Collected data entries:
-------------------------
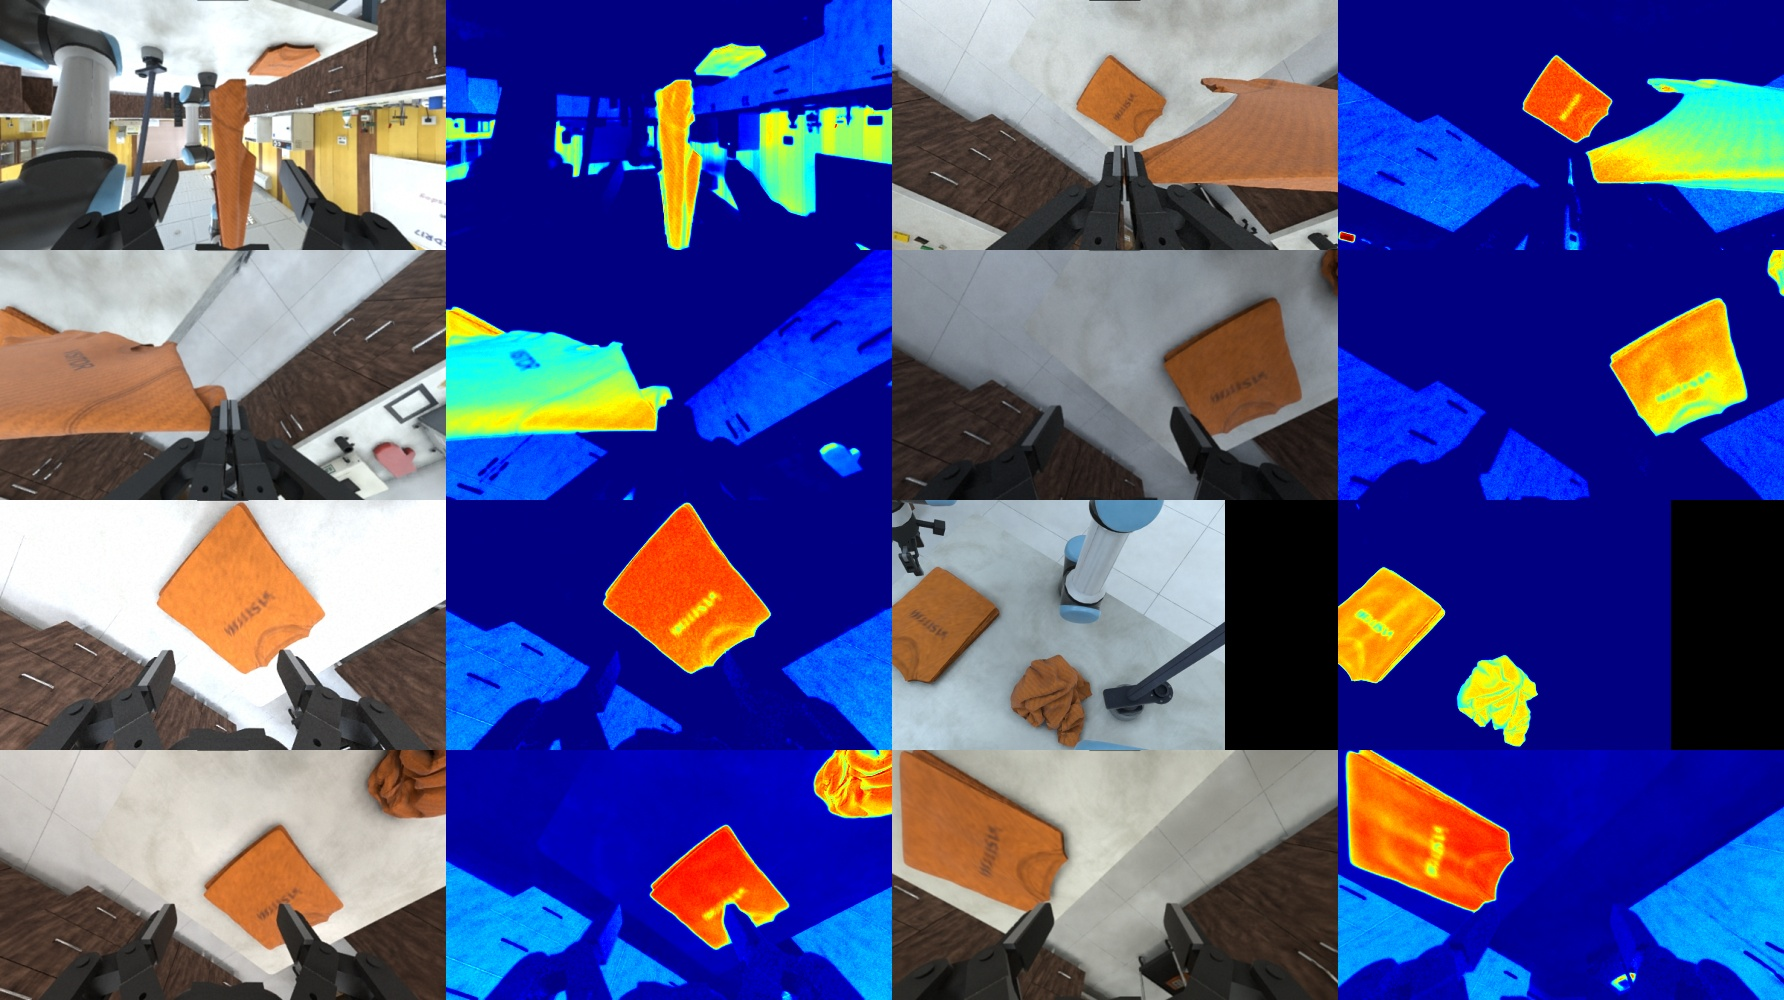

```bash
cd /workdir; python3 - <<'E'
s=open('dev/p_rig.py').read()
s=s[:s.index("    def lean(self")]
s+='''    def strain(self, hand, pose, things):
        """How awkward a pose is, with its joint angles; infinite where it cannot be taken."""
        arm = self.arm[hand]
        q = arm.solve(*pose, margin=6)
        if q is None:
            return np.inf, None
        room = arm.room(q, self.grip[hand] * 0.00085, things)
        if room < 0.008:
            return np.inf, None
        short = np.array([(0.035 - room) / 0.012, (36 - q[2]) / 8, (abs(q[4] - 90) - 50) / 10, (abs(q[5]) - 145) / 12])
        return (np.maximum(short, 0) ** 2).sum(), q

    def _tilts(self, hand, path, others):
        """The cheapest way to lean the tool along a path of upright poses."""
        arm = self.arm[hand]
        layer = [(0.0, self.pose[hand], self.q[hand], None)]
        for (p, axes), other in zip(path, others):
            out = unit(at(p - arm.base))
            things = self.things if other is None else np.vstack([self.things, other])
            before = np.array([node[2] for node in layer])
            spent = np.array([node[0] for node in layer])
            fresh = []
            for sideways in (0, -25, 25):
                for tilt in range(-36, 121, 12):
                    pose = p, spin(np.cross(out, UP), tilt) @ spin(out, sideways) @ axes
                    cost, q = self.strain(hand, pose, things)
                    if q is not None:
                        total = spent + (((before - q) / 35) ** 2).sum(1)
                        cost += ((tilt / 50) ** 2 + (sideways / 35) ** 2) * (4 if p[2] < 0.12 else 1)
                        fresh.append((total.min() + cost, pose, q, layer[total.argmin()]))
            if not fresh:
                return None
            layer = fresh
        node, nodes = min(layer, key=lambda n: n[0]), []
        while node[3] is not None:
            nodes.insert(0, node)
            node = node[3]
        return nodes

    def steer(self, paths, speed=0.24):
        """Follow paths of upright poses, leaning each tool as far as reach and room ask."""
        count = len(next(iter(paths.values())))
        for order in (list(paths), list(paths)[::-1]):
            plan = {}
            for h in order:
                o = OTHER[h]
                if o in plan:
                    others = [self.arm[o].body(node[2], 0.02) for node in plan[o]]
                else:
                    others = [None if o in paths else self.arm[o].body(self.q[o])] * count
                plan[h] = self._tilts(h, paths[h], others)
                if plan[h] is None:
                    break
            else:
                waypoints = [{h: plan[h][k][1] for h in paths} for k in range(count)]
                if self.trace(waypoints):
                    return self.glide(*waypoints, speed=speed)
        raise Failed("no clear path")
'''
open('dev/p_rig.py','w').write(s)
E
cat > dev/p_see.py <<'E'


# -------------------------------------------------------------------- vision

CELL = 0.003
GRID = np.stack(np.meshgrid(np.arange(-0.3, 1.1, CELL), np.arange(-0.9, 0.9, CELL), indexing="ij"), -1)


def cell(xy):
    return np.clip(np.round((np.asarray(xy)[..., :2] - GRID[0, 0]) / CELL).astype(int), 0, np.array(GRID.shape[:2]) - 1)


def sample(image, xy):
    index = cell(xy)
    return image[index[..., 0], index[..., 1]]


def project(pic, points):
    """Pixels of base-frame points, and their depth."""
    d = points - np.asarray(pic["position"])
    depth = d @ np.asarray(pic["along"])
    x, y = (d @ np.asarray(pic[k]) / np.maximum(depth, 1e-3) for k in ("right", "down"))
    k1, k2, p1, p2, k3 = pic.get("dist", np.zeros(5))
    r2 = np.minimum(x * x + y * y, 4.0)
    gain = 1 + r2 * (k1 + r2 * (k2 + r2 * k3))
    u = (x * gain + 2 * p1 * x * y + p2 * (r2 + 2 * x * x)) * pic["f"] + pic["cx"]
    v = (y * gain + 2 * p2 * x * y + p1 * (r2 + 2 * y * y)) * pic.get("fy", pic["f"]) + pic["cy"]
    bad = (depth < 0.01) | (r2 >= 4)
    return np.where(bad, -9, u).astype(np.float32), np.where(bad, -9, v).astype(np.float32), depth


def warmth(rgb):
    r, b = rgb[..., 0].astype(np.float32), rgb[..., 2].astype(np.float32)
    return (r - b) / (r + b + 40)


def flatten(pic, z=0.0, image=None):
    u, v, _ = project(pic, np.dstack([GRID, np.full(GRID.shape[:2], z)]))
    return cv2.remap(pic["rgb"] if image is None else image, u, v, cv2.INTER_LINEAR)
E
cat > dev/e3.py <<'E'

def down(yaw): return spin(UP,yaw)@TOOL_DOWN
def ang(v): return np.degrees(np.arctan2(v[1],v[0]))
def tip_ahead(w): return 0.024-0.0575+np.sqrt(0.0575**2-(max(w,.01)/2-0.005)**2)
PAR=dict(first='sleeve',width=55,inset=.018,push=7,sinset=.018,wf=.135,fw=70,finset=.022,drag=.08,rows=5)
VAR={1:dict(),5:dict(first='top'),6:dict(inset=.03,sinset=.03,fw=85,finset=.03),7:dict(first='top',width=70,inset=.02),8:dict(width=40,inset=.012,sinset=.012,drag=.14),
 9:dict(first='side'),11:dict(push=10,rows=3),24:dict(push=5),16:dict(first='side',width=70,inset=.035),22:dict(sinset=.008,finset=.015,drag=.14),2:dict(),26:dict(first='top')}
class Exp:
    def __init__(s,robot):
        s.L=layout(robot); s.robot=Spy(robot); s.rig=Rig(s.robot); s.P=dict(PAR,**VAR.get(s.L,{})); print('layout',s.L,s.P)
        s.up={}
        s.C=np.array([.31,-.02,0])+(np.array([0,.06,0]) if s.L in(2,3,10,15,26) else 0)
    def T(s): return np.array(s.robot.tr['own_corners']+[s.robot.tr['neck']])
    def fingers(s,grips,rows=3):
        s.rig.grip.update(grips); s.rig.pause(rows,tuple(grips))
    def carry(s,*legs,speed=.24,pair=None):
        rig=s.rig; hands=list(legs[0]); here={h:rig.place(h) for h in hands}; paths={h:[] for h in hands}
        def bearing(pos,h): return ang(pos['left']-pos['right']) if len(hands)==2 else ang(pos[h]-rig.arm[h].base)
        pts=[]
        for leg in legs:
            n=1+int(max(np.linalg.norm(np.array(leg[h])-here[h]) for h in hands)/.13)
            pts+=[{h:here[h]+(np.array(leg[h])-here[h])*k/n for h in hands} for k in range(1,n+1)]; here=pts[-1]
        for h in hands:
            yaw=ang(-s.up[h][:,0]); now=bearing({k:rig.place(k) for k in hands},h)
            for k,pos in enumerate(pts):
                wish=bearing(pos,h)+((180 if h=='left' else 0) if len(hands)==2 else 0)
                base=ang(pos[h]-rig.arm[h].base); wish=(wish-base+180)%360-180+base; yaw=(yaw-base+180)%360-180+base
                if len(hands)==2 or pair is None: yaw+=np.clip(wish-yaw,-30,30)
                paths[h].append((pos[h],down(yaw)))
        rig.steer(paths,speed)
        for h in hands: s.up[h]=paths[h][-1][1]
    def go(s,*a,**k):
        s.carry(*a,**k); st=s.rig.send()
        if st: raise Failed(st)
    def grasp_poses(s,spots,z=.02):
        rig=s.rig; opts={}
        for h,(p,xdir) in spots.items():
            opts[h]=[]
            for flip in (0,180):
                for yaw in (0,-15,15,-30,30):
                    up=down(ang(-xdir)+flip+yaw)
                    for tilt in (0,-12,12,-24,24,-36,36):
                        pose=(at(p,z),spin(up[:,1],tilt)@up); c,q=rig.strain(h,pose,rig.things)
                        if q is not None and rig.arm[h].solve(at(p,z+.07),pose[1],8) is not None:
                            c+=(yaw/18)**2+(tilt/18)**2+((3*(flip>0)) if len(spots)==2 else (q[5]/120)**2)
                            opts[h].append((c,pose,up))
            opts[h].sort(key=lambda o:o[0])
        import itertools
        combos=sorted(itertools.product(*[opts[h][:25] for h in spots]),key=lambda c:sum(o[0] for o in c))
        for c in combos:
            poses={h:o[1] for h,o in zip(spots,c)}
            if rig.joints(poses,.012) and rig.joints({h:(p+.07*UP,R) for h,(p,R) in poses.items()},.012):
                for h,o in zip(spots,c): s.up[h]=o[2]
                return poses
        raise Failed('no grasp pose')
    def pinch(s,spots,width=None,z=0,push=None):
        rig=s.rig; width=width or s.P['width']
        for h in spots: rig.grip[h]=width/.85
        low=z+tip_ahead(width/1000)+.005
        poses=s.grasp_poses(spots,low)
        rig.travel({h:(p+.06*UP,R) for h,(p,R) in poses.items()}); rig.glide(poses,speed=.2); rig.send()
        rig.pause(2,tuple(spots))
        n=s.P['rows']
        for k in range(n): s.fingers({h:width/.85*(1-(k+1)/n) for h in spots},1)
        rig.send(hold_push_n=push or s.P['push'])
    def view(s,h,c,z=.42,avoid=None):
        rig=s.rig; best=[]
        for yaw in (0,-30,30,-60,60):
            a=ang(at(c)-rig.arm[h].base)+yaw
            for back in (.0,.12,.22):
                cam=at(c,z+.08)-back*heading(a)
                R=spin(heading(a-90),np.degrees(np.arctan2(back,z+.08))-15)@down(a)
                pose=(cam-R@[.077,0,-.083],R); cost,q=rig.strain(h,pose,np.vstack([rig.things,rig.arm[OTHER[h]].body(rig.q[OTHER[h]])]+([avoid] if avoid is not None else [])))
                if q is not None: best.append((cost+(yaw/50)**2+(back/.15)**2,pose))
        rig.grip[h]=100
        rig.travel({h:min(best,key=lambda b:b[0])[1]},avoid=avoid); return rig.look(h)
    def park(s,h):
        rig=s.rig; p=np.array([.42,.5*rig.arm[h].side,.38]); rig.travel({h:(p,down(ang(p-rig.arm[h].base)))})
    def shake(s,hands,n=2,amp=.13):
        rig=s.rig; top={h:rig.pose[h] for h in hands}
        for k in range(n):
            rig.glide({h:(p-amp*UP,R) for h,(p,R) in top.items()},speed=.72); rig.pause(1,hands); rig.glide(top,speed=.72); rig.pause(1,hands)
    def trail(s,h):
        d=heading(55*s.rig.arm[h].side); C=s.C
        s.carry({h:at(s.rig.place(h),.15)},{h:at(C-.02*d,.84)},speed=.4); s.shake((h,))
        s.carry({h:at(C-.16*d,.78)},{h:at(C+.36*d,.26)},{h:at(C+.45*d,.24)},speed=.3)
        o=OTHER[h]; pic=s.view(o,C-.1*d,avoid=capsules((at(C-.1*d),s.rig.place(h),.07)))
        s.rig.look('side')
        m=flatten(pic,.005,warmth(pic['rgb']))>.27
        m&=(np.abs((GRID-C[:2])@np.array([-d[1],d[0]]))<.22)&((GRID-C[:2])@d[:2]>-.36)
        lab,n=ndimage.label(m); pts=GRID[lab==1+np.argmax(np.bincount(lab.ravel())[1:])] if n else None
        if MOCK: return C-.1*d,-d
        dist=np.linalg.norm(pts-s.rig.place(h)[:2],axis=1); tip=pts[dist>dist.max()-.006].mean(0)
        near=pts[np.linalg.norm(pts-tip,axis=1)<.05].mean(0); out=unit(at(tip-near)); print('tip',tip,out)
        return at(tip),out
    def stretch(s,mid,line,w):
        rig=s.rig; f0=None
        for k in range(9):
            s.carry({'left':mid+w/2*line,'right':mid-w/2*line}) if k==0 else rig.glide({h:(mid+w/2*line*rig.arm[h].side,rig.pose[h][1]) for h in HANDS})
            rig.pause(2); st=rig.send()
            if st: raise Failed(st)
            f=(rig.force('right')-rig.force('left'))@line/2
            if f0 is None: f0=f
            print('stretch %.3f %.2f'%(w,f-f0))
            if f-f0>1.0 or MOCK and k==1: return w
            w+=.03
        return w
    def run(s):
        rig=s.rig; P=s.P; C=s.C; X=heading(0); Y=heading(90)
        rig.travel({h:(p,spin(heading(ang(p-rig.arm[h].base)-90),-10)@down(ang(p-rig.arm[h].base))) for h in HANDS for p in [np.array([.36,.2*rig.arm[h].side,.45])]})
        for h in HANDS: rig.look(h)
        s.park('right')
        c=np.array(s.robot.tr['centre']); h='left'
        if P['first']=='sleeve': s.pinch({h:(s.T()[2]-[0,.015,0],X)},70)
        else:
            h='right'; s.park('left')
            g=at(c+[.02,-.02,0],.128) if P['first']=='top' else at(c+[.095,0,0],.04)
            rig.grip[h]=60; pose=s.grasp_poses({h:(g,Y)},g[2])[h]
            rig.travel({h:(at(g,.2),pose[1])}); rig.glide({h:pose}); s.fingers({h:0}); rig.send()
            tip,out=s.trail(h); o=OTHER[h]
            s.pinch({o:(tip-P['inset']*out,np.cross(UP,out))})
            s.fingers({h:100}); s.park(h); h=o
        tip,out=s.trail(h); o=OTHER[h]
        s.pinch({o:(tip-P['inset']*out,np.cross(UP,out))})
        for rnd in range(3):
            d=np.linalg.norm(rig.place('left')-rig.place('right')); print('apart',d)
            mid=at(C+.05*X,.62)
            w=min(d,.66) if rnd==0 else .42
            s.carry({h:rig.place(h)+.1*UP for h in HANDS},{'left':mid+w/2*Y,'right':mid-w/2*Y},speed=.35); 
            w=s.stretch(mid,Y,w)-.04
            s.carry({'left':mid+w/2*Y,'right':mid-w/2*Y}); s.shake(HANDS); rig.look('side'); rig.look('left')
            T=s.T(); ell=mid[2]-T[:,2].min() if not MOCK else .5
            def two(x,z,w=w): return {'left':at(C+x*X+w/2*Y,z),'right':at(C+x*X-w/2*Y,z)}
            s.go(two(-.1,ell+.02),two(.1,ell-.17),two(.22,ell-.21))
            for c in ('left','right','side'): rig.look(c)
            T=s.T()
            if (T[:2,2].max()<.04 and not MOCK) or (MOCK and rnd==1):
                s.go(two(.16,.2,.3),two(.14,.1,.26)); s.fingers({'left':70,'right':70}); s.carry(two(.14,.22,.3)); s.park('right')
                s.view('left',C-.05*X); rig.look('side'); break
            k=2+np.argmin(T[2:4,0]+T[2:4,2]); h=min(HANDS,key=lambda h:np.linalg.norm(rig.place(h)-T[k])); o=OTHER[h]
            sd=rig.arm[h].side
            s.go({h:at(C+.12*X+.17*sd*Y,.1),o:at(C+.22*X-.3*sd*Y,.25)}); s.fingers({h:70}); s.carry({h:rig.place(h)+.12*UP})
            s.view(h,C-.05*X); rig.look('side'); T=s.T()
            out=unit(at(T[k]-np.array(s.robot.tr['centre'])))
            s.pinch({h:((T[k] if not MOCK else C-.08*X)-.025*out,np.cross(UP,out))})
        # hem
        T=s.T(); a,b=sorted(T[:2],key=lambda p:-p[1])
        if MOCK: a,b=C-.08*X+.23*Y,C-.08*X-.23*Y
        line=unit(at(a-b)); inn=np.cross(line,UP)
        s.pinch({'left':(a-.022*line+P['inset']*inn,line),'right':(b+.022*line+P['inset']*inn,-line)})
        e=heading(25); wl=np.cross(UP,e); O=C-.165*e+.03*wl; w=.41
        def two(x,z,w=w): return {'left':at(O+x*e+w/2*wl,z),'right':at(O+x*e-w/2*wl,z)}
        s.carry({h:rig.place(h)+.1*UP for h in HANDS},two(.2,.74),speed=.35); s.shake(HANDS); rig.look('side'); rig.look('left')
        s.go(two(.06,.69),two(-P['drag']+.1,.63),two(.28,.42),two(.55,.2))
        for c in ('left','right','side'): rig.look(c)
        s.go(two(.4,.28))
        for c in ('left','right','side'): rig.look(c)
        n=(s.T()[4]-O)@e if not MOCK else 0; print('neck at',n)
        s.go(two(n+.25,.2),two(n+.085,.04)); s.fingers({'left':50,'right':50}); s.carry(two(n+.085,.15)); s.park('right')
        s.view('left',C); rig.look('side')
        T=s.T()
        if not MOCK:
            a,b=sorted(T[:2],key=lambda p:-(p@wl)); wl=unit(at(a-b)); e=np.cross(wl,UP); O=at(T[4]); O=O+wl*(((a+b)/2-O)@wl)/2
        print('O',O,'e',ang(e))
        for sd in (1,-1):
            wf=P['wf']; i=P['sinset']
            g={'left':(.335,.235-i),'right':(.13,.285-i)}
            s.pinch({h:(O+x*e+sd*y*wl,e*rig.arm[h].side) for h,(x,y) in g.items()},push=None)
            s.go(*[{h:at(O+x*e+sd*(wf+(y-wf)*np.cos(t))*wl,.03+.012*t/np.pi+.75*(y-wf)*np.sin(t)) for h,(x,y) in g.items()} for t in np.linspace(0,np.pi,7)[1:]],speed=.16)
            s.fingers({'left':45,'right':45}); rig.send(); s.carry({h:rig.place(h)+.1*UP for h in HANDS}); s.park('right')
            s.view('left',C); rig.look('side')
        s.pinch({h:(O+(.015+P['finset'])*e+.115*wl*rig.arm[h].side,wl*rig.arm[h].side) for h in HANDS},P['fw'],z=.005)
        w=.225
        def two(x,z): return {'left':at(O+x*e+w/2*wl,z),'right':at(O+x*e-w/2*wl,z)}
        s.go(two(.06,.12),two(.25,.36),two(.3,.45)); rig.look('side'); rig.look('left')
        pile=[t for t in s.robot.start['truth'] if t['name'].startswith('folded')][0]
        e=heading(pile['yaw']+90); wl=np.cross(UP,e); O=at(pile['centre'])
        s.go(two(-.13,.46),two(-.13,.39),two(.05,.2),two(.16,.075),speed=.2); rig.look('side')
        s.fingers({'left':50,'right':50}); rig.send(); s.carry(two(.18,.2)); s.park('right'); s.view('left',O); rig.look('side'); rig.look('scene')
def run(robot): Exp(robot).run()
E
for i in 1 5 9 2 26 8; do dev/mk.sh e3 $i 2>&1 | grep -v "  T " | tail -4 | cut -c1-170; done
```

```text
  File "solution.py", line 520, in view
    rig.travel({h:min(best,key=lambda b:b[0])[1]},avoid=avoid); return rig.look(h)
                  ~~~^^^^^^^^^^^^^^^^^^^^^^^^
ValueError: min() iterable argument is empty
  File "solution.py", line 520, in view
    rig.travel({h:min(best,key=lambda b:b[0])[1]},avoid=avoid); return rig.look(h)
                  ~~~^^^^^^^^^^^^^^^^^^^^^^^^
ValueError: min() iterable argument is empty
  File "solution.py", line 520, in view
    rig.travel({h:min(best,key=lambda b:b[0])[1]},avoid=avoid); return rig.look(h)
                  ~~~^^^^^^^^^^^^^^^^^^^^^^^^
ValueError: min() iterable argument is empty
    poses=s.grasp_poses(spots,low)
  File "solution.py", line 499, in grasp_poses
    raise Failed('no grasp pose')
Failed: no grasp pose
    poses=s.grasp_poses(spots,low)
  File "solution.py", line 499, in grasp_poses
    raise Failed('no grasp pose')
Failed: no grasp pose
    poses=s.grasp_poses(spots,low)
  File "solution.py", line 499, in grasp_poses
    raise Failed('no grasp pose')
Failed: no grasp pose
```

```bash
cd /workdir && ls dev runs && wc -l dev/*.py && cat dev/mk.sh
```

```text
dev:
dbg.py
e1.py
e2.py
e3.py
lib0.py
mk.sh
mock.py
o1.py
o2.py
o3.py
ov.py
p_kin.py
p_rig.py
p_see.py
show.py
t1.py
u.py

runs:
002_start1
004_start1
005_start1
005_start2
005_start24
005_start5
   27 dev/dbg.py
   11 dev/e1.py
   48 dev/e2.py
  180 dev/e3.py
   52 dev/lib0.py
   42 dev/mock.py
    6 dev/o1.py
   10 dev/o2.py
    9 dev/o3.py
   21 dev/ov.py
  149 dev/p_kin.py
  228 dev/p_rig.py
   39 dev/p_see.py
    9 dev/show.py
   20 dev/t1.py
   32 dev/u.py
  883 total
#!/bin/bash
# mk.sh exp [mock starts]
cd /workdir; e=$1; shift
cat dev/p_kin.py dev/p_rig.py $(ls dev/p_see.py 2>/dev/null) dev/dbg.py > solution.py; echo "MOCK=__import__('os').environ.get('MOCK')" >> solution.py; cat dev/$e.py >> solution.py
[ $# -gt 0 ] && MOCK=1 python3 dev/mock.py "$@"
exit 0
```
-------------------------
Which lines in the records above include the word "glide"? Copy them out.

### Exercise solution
                    return self.glide(*waypoints, speed=speed)
        rig.travel({h:(p+.06*UP,R) for h,(p,R) in poses.items()}); rig.glide(poses,speed=.2); rig.send()
            rig.glide({h:(p-amp*UP,R) for h,(p,R) in top.items()},speed=.72); rig.pause(1,hands); rig.glide(top,speed=.72); rig.pause(1,hands)
            s.carry({'left':mid+w/2*line,'right':mid-w/2*line}) if k==0 else rig.glide({h:(mid+w/2*line*rig.arm[h].side,rig.pose[h][1]) for h in HANDS})
            rig.travel({h:(at(g,.2),pose[1])}); rig.glide({h:pose}); s.fingers({h:0}); rig.send()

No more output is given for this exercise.